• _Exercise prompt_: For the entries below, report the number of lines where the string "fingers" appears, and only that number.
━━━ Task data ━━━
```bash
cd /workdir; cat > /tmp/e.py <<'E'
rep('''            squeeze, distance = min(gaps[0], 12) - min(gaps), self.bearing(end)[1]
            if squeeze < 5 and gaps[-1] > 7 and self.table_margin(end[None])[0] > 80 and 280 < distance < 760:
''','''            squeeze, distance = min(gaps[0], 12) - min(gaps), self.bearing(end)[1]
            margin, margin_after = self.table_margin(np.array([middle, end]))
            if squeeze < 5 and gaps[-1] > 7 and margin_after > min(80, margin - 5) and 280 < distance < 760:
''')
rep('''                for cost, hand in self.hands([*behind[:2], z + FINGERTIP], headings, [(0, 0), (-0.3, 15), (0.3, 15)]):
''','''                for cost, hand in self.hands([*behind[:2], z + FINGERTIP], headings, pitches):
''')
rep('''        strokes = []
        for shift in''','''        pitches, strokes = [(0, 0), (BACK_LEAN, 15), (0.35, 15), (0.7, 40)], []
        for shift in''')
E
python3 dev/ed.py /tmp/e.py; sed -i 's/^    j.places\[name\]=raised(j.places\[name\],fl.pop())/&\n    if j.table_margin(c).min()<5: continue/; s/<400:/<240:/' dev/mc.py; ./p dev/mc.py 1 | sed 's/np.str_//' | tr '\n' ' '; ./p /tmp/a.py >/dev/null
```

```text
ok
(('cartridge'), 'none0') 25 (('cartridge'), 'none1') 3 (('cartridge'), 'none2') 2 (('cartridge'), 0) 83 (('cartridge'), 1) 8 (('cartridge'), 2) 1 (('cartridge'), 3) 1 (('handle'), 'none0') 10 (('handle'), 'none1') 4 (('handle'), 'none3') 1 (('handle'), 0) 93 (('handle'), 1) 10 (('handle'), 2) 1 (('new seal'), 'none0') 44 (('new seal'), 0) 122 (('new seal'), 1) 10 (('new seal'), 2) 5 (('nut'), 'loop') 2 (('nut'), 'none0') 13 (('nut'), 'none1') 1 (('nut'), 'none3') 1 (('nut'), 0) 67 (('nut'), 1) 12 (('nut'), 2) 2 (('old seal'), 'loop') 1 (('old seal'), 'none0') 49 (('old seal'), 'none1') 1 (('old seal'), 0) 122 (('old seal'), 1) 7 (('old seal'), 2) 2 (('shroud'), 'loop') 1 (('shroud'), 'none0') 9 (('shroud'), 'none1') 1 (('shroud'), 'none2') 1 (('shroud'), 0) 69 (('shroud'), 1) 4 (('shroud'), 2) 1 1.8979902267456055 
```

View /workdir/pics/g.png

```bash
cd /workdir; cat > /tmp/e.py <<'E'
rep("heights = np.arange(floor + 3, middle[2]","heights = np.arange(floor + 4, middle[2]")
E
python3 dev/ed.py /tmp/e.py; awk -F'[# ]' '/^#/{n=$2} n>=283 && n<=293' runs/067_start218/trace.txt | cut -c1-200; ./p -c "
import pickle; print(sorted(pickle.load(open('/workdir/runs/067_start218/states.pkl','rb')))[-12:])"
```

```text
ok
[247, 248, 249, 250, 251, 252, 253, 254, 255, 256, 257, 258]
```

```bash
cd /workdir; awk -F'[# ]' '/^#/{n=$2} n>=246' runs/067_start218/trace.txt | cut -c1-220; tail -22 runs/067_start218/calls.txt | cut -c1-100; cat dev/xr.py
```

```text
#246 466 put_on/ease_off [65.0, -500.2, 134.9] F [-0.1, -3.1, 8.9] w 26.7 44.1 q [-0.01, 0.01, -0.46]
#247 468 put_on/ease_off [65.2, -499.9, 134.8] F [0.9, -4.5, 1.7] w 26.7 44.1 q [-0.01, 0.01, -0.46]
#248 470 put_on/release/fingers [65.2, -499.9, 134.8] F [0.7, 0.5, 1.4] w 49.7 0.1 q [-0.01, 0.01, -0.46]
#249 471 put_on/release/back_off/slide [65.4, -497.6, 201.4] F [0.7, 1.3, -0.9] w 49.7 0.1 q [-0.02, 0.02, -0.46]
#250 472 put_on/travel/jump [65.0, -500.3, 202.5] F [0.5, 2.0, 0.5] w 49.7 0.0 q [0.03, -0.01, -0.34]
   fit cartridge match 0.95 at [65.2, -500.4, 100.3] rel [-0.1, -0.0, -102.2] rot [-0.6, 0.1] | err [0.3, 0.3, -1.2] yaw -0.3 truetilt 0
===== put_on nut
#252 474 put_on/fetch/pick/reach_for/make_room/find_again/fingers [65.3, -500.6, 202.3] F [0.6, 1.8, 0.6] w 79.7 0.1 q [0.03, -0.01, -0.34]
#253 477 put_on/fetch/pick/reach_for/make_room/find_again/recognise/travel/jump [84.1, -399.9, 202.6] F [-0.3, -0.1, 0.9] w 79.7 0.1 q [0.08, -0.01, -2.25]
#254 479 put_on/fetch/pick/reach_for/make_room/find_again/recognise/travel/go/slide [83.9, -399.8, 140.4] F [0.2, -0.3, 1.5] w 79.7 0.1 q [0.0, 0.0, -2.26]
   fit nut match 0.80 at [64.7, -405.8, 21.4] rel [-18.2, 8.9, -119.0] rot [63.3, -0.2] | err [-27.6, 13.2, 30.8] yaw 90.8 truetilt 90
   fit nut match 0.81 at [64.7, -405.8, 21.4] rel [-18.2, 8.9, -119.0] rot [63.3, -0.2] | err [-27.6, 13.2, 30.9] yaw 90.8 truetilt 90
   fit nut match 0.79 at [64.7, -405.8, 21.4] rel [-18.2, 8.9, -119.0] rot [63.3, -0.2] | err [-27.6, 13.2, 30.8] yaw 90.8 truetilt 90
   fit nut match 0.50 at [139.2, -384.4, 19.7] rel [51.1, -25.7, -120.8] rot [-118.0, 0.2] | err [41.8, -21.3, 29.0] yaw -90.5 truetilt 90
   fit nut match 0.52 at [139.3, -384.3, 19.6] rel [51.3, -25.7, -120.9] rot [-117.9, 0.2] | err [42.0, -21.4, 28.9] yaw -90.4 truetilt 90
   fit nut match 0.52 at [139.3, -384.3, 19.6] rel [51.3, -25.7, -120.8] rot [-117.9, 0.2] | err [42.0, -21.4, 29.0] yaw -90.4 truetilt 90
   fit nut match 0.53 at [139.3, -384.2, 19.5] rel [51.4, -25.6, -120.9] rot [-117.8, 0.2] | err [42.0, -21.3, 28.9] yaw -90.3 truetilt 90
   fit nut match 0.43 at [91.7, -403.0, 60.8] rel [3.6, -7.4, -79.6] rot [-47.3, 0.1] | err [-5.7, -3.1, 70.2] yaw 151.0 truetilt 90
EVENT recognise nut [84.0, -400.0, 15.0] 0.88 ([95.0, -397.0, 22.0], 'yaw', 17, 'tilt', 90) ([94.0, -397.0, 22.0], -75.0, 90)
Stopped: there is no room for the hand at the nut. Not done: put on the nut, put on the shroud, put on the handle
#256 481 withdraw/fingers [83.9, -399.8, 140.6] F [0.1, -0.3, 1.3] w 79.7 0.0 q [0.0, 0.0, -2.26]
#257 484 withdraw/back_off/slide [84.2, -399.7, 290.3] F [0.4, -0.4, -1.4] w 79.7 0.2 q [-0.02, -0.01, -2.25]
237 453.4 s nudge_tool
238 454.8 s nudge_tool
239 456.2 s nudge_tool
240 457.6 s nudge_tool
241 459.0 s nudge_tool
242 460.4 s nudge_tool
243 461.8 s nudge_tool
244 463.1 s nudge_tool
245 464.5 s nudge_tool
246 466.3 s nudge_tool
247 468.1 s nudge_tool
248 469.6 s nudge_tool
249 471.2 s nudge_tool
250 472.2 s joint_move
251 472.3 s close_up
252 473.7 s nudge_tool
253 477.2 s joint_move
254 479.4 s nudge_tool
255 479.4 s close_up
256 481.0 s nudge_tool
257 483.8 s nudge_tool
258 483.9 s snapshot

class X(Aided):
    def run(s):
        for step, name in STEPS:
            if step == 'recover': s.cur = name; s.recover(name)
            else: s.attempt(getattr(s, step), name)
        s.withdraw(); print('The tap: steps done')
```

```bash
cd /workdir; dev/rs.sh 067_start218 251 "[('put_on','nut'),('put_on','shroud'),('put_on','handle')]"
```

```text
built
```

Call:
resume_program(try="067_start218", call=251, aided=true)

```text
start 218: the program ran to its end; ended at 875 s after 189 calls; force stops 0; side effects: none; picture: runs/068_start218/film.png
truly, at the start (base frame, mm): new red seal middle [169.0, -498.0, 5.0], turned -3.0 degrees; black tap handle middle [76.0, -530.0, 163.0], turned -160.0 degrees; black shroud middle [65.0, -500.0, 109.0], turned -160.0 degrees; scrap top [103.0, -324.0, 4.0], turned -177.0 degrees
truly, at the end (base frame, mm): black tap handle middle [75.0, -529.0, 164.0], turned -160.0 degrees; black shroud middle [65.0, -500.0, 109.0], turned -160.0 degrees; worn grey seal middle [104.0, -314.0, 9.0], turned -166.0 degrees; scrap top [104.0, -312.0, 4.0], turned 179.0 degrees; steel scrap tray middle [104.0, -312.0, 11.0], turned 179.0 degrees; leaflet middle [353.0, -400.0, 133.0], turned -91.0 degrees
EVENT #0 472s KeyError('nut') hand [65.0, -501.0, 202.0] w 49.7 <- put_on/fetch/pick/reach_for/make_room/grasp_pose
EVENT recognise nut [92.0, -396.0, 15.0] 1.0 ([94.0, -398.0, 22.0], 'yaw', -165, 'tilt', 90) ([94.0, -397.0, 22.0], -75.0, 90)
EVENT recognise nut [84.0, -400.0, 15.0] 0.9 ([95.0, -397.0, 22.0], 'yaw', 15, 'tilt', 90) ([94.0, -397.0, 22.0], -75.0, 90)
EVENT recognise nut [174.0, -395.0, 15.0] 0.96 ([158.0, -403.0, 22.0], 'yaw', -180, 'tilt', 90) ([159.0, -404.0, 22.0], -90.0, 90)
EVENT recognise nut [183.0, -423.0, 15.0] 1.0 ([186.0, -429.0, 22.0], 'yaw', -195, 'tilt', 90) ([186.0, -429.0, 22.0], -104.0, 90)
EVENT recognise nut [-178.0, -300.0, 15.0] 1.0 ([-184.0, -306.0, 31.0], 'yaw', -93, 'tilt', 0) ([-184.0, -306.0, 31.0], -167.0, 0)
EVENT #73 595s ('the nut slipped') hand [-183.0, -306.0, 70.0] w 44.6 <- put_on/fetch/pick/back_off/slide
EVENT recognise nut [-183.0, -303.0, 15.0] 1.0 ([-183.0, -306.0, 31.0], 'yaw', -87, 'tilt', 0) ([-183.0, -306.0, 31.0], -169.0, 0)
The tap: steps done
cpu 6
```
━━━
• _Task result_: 3